Muñoz honra su película filmándola como lo que es: la historia de una mujer enfrascada en un trabajo rutinario que un día decidió probar suerte incursionando en la música, y que llegó al pináculo del éxito por situaciones fortuitas y ajenas a su control; es decir, la historia de un triunfo módico y parcial. Quizá por esa amputación del arco dramático habitual de este tipos de relatos, que suele describir una parábola de inicio-ascenso-superación de adversidades-apogeo-caída, es que Gilda es una película–tributo melancólica, sin épica ni estridencias, tersa, lo-fi y con una pátina clásica que la atraviesa de punta a punta. Pátina que por momentos muta en mano de brocha gorda: no le hubiera venido mal desprenderse de algunos vicios exportados de las biopics de Hollywood, en especial los flashback que muestran la relación de Miriam y su padre muerto y cómo éste le traspasó el gusto por la música, ideas que ya podían defenderse muy bien con la aparición de esa guitarra vieja que la protagonista acaricia después de su primer casting.

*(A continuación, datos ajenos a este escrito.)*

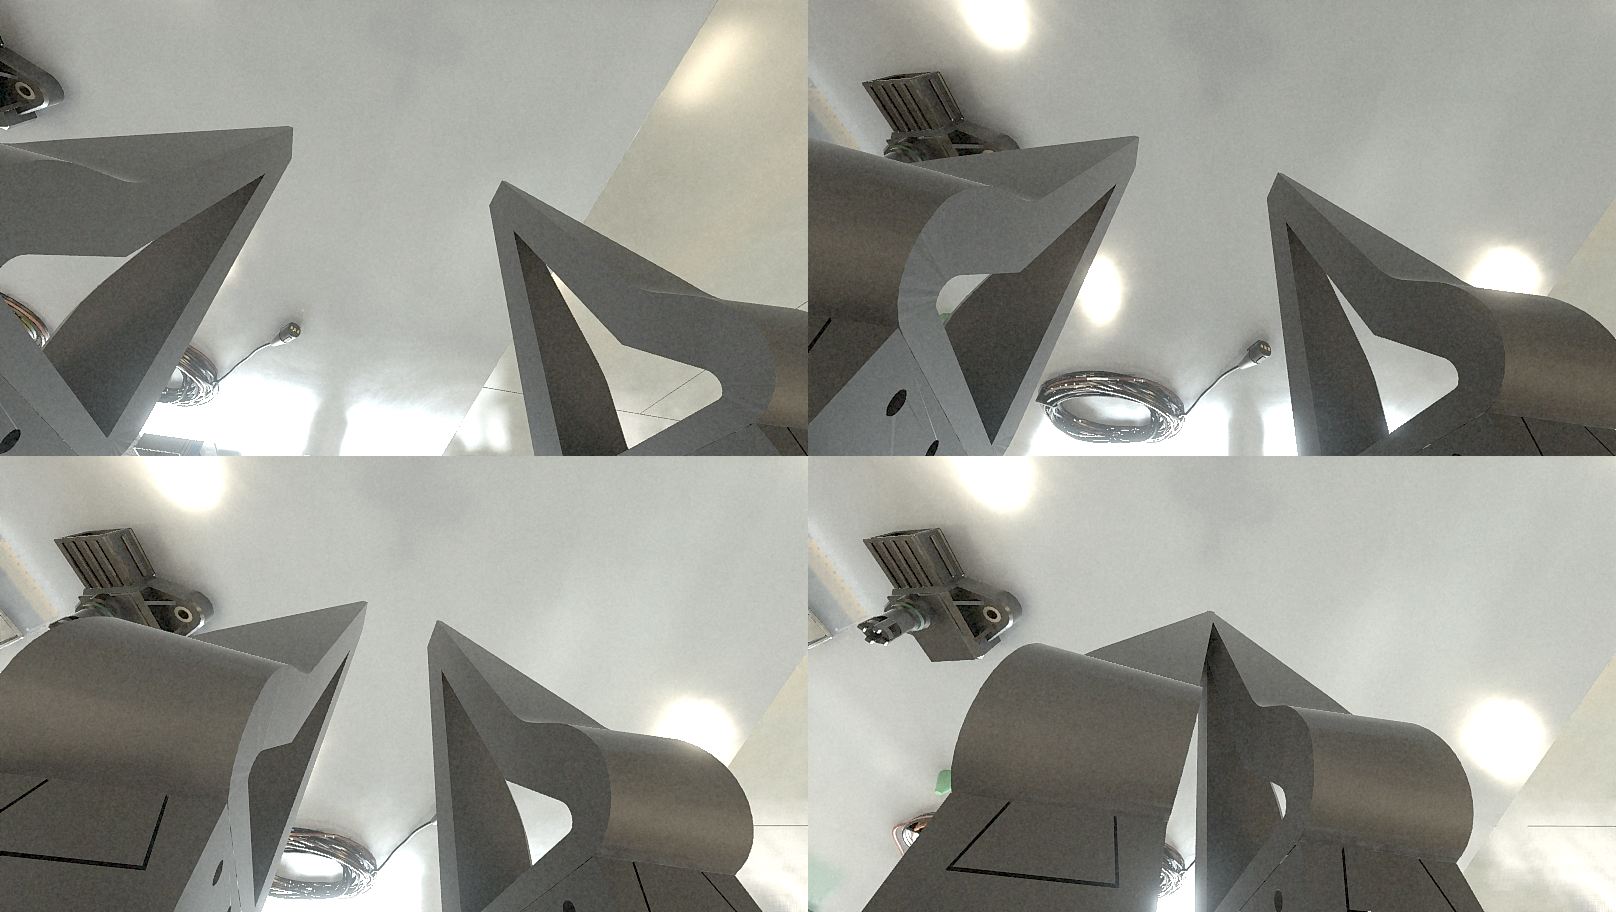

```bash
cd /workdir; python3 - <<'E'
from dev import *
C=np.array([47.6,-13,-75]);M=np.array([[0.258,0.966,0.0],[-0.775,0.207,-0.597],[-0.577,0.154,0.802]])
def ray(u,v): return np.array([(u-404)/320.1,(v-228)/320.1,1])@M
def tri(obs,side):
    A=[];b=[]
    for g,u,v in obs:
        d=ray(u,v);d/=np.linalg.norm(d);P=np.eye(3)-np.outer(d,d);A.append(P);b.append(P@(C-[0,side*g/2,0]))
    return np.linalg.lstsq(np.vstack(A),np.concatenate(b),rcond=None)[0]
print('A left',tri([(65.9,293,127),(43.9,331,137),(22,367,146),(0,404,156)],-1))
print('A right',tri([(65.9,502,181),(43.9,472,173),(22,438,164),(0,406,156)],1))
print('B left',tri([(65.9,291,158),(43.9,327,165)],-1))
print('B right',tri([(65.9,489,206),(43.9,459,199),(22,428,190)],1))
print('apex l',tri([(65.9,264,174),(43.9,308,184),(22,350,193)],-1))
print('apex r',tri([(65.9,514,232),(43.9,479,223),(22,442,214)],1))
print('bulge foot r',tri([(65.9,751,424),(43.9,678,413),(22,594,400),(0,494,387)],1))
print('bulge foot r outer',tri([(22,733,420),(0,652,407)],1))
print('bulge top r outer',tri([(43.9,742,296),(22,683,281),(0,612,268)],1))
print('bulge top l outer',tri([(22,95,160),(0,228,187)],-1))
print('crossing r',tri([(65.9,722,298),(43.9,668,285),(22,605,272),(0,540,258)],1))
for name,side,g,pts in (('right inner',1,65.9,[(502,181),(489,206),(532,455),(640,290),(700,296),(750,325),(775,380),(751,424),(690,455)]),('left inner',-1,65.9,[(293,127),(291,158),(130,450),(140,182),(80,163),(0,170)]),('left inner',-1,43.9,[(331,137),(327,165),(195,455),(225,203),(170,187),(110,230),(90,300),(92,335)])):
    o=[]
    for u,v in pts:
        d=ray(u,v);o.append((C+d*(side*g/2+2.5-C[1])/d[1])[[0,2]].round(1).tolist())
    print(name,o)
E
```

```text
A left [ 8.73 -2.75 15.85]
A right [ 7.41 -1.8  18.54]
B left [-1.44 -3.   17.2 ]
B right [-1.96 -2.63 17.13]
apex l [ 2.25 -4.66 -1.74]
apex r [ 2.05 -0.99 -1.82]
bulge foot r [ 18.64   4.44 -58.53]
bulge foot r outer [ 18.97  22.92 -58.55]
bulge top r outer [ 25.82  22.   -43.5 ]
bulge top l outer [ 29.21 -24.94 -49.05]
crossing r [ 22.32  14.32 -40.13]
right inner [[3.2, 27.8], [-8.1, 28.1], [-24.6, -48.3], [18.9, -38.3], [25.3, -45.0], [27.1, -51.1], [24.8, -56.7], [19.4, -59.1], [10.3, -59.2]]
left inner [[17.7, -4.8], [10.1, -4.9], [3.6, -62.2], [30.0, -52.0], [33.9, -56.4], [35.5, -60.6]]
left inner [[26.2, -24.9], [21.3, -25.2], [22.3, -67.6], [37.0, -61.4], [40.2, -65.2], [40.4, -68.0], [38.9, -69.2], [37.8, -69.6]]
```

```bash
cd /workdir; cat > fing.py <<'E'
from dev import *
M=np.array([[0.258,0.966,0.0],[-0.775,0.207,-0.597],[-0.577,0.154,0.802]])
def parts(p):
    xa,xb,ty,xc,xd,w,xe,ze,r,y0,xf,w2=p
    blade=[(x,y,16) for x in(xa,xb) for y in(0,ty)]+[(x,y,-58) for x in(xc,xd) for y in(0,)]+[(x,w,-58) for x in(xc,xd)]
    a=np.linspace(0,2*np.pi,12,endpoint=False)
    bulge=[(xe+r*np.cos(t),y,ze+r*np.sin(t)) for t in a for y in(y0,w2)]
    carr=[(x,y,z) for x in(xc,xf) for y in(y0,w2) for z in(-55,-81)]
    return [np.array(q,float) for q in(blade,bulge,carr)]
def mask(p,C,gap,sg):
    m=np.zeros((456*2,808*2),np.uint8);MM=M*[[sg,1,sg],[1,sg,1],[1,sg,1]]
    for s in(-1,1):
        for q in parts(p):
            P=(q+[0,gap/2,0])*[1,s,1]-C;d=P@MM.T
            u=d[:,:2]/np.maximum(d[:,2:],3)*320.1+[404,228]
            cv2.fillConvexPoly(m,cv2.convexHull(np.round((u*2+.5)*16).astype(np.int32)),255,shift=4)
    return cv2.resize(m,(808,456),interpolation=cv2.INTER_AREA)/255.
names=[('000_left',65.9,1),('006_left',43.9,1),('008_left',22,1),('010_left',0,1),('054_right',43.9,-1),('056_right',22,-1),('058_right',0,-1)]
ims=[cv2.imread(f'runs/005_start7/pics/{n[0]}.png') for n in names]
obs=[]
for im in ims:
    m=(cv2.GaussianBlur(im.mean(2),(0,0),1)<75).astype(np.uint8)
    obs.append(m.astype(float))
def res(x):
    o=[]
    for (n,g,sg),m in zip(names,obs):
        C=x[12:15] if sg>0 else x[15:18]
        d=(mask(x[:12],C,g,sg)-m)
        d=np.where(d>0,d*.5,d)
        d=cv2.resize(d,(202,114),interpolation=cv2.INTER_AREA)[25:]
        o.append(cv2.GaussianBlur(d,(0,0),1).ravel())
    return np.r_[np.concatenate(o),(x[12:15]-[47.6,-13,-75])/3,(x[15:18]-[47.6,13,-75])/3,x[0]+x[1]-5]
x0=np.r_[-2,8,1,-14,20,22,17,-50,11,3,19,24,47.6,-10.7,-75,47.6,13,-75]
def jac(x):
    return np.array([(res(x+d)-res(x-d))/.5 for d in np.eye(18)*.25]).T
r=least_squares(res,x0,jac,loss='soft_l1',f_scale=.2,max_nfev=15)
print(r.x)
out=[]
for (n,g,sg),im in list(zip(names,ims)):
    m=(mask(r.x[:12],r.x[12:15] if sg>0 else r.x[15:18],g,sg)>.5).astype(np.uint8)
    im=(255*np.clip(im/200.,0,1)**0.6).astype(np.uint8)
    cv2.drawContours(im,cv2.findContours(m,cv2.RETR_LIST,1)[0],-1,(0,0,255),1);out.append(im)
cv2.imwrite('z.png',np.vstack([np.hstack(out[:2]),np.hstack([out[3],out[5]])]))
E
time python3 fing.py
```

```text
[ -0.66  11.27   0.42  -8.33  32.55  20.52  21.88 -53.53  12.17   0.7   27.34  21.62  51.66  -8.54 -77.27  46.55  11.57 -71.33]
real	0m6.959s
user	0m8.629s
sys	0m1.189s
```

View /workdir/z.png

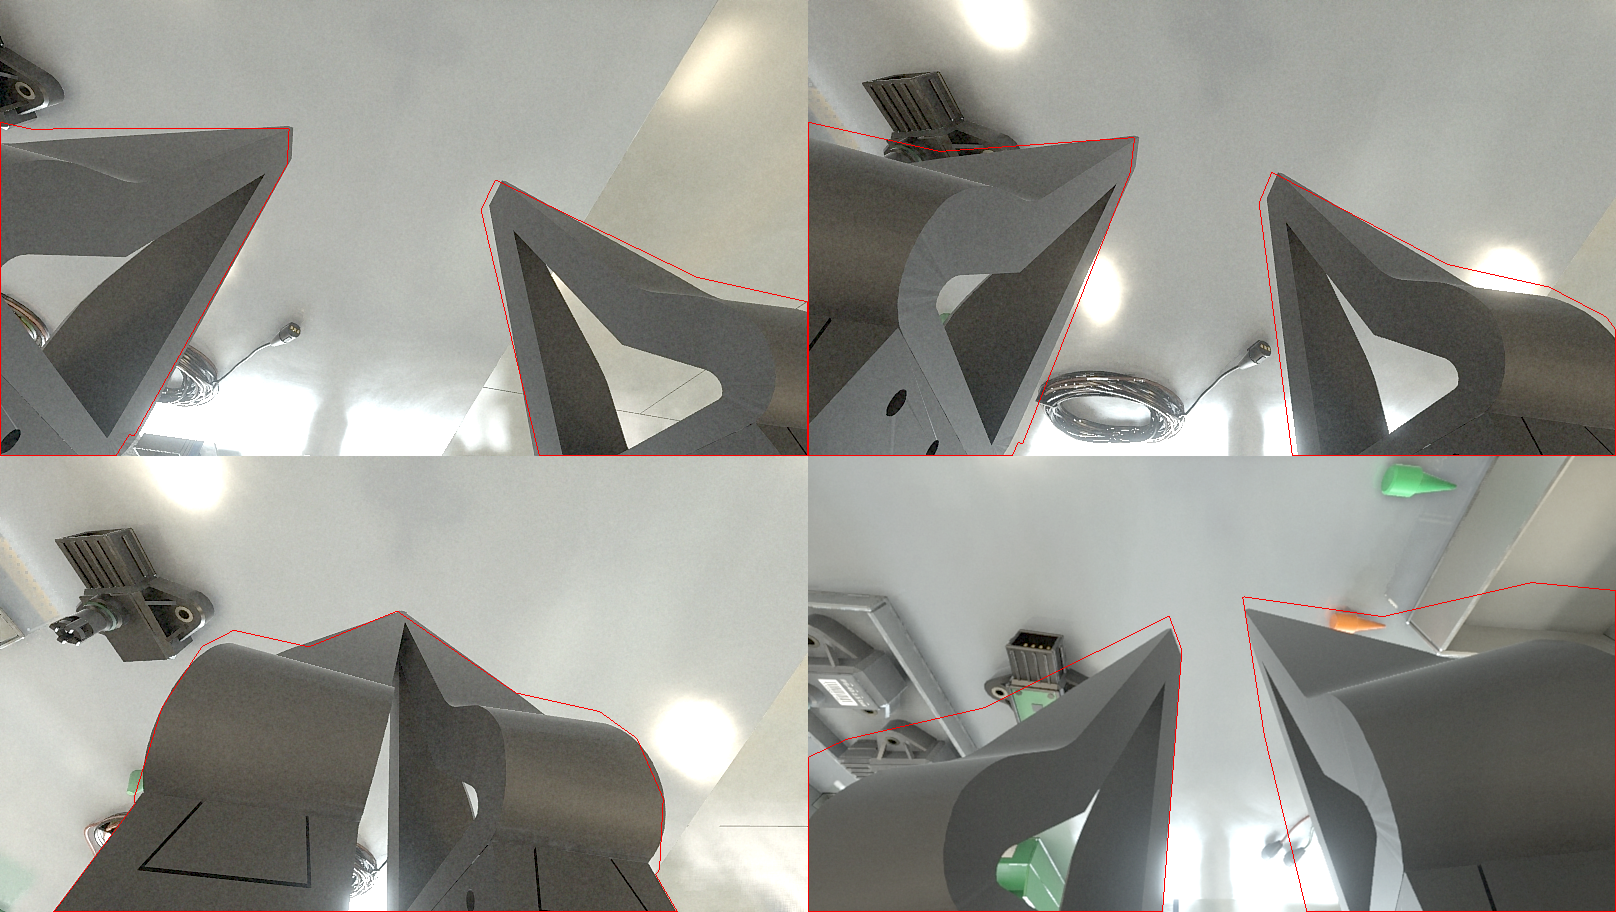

Noctámbula como los ambientes donde transcurre casi íntegramente, Gilda es contenida y mesurada tanto en su narración y estética como en la manera de aproximarse al submundo de las bailantas. Aquí no se muestran tetras ni botellas cortadas, o al menos no con un peso dramático; sí un universo de reglas particulares que choca con el ideario de clase media laburante de los Bianchi y familia, sobre todo de su marido (Lautaro Delgado). Muñoz adopta la mirada extrañada de su protagonista y se hace cargo de los chispazos culturales a través de la indisimulable tensión de ella ante el carácter ajeno de la forma de cantar –“no prolongues tanto las palabras, esto es cumbia”, le dice su descubridor, Toti Giménez (Javier Drolas)–, de los vestuarios, del paradigma de la voluptuosidad, de un entorno timoneado por barones (allí está el empresario encarnado Roly Serrano poniendo un arma para negociar el contrato), del modo de vida; en fin, de todos los componentes que conforman su flamante circunstancia.

Claro que para que la directora pueda hacer todo esto necesita una actriz capaz de corresponderla. Y vaya si Natalia Oreiro lo hace. La uruguaya entrega aquí su mejor performance en la pantalla grande junto con la de la injustamente soslayada Francia, de Adrián Caetano, ante la atenta mirada de una cámara que hace lo que tenía que hacer: limitarse a acompañarla y observar cómo lleva con estoicismo espartano el peso del relato, cómo habita los recovecos de su personaje y cómo se desplaza con una soltura apabullante por los escenarios. Misma soltura que hace que, de este lado de la pantalla, resulte inevitable mover la patita y tararear esos temas que desde hace dos décadas sobrevuelan el aire por motivos que la película, felizmente, no quiere ni le interesa explicar.